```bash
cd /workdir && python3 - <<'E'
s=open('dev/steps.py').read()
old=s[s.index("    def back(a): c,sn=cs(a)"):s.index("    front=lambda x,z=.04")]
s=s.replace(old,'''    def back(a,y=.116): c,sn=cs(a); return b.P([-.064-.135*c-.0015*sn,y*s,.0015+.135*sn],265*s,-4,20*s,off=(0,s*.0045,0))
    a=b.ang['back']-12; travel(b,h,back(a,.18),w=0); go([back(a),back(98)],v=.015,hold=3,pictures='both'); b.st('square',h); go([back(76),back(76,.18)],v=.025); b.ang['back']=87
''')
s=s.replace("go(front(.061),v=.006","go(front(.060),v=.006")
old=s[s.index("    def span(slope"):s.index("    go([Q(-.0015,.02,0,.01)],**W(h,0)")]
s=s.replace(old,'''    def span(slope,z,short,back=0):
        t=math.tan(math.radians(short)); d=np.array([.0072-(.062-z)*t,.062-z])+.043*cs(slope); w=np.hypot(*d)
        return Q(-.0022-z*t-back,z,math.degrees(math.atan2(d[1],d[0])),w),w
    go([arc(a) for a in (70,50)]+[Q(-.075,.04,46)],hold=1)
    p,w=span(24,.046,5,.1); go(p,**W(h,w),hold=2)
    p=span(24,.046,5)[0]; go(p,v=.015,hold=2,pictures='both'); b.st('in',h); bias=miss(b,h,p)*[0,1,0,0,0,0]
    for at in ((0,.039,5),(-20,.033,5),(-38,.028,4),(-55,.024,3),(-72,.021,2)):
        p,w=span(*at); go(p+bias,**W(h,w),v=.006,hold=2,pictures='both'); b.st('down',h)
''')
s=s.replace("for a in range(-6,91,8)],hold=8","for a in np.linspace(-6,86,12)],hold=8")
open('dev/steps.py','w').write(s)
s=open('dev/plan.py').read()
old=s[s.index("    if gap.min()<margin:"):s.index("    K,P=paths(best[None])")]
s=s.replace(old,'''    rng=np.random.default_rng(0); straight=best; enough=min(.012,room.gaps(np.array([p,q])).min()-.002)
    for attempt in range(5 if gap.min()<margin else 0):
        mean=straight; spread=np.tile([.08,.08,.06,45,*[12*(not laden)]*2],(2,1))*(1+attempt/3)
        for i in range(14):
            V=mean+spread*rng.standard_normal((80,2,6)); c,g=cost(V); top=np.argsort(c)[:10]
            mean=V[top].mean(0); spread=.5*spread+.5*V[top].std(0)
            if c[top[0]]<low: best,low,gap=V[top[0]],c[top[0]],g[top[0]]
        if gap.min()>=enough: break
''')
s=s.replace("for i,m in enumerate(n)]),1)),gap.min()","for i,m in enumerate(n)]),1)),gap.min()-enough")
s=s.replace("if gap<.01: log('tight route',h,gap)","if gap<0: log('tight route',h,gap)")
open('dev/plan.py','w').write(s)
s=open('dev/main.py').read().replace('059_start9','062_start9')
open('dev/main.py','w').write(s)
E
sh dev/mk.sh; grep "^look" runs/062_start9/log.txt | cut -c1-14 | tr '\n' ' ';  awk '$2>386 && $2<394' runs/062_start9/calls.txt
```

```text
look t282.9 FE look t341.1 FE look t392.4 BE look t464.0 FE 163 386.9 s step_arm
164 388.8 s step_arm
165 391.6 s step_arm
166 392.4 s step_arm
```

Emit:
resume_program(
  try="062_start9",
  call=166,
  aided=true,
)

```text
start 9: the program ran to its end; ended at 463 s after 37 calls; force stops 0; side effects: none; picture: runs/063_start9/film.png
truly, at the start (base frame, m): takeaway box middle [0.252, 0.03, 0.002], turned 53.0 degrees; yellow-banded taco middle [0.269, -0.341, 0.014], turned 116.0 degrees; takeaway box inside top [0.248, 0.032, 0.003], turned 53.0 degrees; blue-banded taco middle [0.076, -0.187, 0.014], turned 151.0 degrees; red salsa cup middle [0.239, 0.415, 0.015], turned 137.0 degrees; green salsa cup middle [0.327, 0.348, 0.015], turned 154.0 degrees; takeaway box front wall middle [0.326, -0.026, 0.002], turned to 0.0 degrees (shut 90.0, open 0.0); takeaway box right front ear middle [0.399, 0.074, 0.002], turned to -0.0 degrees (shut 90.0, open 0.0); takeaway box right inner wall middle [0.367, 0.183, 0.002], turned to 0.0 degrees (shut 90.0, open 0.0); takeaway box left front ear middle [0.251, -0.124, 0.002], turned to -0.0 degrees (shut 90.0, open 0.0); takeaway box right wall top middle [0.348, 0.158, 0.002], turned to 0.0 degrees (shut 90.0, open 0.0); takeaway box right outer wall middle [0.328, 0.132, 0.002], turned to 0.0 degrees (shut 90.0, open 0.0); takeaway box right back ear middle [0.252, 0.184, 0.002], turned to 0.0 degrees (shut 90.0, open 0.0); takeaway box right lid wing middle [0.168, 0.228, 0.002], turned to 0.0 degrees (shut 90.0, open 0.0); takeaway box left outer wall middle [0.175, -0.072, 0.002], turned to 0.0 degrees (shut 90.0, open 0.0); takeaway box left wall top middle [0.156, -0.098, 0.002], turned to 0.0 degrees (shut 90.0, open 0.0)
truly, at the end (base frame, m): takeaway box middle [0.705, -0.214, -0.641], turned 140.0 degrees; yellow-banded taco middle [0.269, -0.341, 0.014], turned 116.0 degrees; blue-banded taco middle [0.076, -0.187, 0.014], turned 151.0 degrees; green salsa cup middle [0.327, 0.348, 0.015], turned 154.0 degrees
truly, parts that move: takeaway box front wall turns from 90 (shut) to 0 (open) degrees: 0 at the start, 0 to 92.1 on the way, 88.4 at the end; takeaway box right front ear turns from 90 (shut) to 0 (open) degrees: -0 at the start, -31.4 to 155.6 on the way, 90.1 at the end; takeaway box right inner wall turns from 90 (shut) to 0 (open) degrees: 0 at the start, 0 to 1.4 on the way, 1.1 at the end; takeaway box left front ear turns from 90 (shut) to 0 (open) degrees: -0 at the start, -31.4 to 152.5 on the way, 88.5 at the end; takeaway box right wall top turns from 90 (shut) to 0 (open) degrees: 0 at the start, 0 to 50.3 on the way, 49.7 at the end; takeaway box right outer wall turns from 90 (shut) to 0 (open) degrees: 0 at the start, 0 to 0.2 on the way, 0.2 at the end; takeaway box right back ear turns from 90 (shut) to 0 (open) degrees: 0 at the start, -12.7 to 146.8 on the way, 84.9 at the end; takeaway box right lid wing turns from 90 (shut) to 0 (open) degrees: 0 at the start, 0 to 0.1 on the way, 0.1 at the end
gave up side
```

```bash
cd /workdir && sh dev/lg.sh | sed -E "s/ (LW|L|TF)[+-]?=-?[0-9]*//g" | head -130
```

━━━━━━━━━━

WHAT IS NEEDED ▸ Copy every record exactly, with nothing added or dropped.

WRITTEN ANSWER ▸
```bash
cd /workdir && python3 - <<'E'
s=open('dev/steps.py').read()
old=s[s.index("    def back(a): c,sn=cs(a)"):s.index("    front=lambda x,z=.04")]
s=s.replace(old,'''    def back(a,y=.116): c,sn=cs(a); return b.P([-.064-.135*c-.0015*sn,y*s,.0015+.135*sn],265*s,-4,20*s,off=(0,s*.0045,0))
    a=b.ang['back']-12; travel(b,h,back(a,.18),w=0); go([back(a),back(98)],v=.015,hold=3,pictures='both'); b.st('square',h); go([back(76),back(76,.18)],v=.025); b.ang['back']=87
''')
s=s.replace("go(front(.061),v=.006","go(front(.060),v=.006")
old=s[s.index("    def span(slope"):s.index("    go([Q(-.0015,.02,0,.01)],**W(h,0)")]
s=s.replace(old,'''    def span(slope,z,short,back=0):
        t=math.tan(math.radians(short)); d=np.array([.0072-(.062-z)*t,.062-z])+.043*cs(slope); w=np.hypot(*d)
        return Q(-.0022-z*t-back,z,math.degrees(math.atan2(d[1],d[0])),w),w
    go([arc(a) for a in (70,50)]+[Q(-.075,.04,46)],hold=1)
    p,w=span(24,.046,5,.1); go(p,**W(h,w),hold=2)
    p=span(24,.046,5)[0]; go(p,v=.015,hold=2,pictures='both'); b.st('in',h); bias=miss(b,h,p)*[0,1,0,0,0,0]
    for at in ((0,.039,5),(-20,.033,5),(-38,.028,4),(-55,.024,3),(-72,.021,2)):
        p,w=span(*at); go(p+bias,**W(h,w),v=.006,hold=2,pictures='both'); b.st('down',h)
''')
s=s.replace("for a in range(-6,91,8)],hold=8","for a in np.linspace(-6,86,12)],hold=8")
open('dev/steps.py','w').write(s)
s=open('dev/plan.py').read()
old=s[s.index("    if gap.min()<margin:"):s.index("    K,P=paths(best[None])")]
s=s.replace(old,'''    rng=np.random.default_rng(0); straight=best; enough=min(.012,room.gaps(np.array([p,q])).min()-.002)
    for attempt in range(5 if gap.min()<margin else 0):
        mean=straight; spread=np.tile([.08,.08,.06,45,*[12*(not laden)]*2],(2,1))*(1+attempt/3)
        for i in range(14):
            V=mean+spread*rng.standard_normal((80,2,6)); c,g=cost(V); top=np.argsort(c)[:10]
            mean=V[top].mean(0); spread=.5*spread+.5*V[top].std(0)
            if c[top[0]]<low: best,low,gap=V[top[0]],c[top[0]],g[top[0]]
        if gap.min()>=enough: break
''')
s=s.replace("for i,m in enumerate(n)]),1)),gap.min()","for i,m in enumerate(n)]),1)),gap.min()-enough")
s=s.replace("if gap<.01: log('tight route',h,gap)","if gap<0: log('tight route',h,gap)")
open('dev/plan.py','w').write(s)
s=open('dev/main.py').read().replace('059_start9','062_start9')
open('dev/main.py','w').write(s)
E
sh dev/mk.sh; grep "^look" runs/062_start9/log.txt | cut -c1-14 | tr '\n' ' ';  awk '$2>386 && $2<394' runs/062_start9/calls.txt
```

```text
look t282.9 FE look t341.1 FE look t392.4 BE look t464.0 FE 163 386.9 s step_arm
164 388.8 s step_arm
165 391.6 s step_arm
166 392.4 s step_arm
```

Emit:
resume_program(
  try="062_start9",
  call=166,
  aided=true,
)

```text
start 9: the program ran to its end; ended at 463 s after 37 calls; force stops 0; side effects: none; picture: runs/063_start9/film.png
truly, at the start (base frame, m): takeaway box middle [0.252, 0.03, 0.002], turned 53.0 degrees; yellow-banded taco middle [0.269, -0.341, 0.014], turned 116.0 degrees; takeaway box inside top [0.248, 0.032, 0.003], turned 53.0 degrees; blue-banded taco middle [0.076, -0.187, 0.014], turned 151.0 degrees; red salsa cup middle [0.239, 0.415, 0.015], turned 137.0 degrees; green salsa cup middle [0.327, 0.348, 0.015], turned 154.0 degrees; takeaway box front wall middle [0.326, -0.026, 0.002], turned to 0.0 degrees (shut 90.0, open 0.0); takeaway box right front ear middle [0.399, 0.074, 0.002], turned to -0.0 degrees (shut 90.0, open 0.0); takeaway box right inner wall middle [0.367, 0.183, 0.002], turned to 0.0 degrees (shut 90.0, open 0.0); takeaway box left front ear middle [0.251, -0.124, 0.002], turned to -0.0 degrees (shut 90.0, open 0.0); takeaway box right wall top middle [0.348, 0.158, 0.002], turned to 0.0 degrees (shut 90.0, open 0.0); takeaway box right outer wall middle [0.328, 0.132, 0.002], turned to 0.0 degrees (shut 90.0, open 0.0); takeaway box right back ear middle [0.252, 0.184, 0.002], turned to 0.0 degrees (shut 90.0, open 0.0); takeaway box right lid wing middle [0.168, 0.228, 0.002], turned to 0.0 degrees (shut 90.0, open 0.0); takeaway box left outer wall middle [0.175, -0.072, 0.002], turned to 0.0 degrees (shut 90.0, open 0.0); takeaway box left wall top middle [0.156, -0.098, 0.002], turned to 0.0 degrees (shut 90.0, open 0.0)
truly, at the end (base frame, m): takeaway box middle [0.705, -0.214, -0.641], turned 140.0 degrees; yellow-banded taco middle [0.269, -0.341, 0.014], turned 116.0 degrees; blue-banded taco middle [0.076, -0.187, 0.014], turned 151.0 degrees; green salsa cup middle [0.327, 0.348, 0.015], turned 154.0 degrees
truly, parts that move: takeaway box front wall turns from 90 (shut) to 0 (open) degrees: 0 at the start, 0 to 92.1 on the way, 88.4 at the end; takeaway box right front ear turns from 90 (shut) to 0 (open) degrees: -0 at the start, -31.4 to 155.6 on the way, 90.1 at the end; takeaway box right inner wall turns from 90 (shut) to 0 (open) degrees: 0 at the start, 0 to 1.4 on the way, 1.1 at the end; takeaway box left front ear turns from 90 (shut) to 0 (open) degrees: -0 at the start, -31.4 to 152.5 on the way, 88.5 at the end; takeaway box right wall top turns from 90 (shut) to 0 (open) degrees: 0 at the start, 0 to 50.3 on the way, 49.7 at the end; takeaway box right outer wall turns from 90 (shut) to 0 (open) degrees: 0 at the start, 0 to 0.2 on the way, 0.2 at the end; takeaway box right back ear turns from 90 (shut) to 0 (open) degrees: 0 at the start, -12.7 to 146.8 on the way, 84.9 at the end; takeaway box right lid wing turns from 90 (shut) to 0 (open) degrees: 0 at the start, 0 to 0.1 on the way, 0.1 at the end
gave up side
```

```bash
cd /workdir && sh dev/lg.sh | sed -E "s/ (LW|L|TF)[+-]?=-?[0-9]*//g" | head -130
```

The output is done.